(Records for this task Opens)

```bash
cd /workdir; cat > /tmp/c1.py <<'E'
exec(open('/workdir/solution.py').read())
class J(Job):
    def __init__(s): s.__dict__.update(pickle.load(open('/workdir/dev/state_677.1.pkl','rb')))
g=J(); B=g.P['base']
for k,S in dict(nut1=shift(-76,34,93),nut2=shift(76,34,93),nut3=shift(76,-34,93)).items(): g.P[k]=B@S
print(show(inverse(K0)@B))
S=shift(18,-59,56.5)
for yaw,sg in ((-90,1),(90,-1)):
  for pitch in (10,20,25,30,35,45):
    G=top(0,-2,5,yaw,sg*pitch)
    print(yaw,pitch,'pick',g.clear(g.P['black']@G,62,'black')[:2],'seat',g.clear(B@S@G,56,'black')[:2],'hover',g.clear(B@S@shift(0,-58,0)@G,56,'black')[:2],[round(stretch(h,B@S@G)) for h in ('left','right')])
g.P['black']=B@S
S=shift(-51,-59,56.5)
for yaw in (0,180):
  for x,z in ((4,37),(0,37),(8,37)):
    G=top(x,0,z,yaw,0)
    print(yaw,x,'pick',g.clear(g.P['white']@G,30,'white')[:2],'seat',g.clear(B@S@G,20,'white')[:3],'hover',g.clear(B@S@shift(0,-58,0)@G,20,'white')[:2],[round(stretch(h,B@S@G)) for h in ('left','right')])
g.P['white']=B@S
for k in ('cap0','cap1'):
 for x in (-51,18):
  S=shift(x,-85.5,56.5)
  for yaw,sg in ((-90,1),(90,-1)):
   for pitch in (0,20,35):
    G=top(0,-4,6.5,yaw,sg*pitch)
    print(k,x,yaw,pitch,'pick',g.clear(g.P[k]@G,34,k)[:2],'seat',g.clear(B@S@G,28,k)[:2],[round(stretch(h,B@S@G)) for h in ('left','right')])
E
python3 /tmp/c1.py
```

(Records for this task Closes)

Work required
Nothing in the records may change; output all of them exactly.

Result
```bash
cd /workdir; cat > /tmp/c1.py <<'E'
exec(open('/workdir/solution.py').read())
class J(Job):
    def __init__(s): s.__dict__.update(pickle.load(open('/workdir/dev/state_677.1.pkl','rb')))
g=J(); B=g.P['base']
for k,S in dict(nut1=shift(-76,34,93),nut2=shift(76,34,93),nut3=shift(76,-34,93)).items(): g.P[k]=B@S
print(show(inverse(K0)@B))
S=shift(18,-59,56.5)
for yaw,sg in ((-90,1),(90,-1)):
  for pitch in (10,20,25,30,35,45):
    G=top(0,-2,5,yaw,sg*pitch)
    print(yaw,pitch,'pick',g.clear(g.P['black']@G,62,'black')[:2],'seat',g.clear(B@S@G,56,'black')[:2],'hover',g.clear(B@S@shift(0,-58,0)@G,56,'black')[:2],[round(stretch(h,B@S@G)) for h in ('left','right')])
g.P['black']=B@S
S=shift(-51,-59,56.5)
for yaw in (0,180):
  for x,z in ((4,37),(0,37),(8,37)):
    G=top(x,0,z,yaw,0)
    print(yaw,x,'pick',g.clear(g.P['white']@G,30,'white')[:2],'seat',g.clear(B@S@G,20,'white')[:3],'hover',g.clear(B@S@shift(0,-58,0)@G,20,'white')[:2],[round(stretch(h,B@S@G)) for h in ('left','right')])
g.P['white']=B@S
for k in ('cap0','cap1'):
 for x in (-51,18):
  S=shift(x,-85.5,56.5)
  for yaw,sg in ((-90,1),(90,-1)):
   for pitch in (0,20,35):
    G=top(0,-4,6.5,yaw,sg*pitch)
    print(k,x,yaw,pitch,'pick',g.clear(g.P[k]@G,34,k)[:2],'seat',g.clear(B@S@G,28,k)[:2],[round(stretch(h,B@S@G)) for h in ('left','right')])
E
python3 /tmp/c1.py
```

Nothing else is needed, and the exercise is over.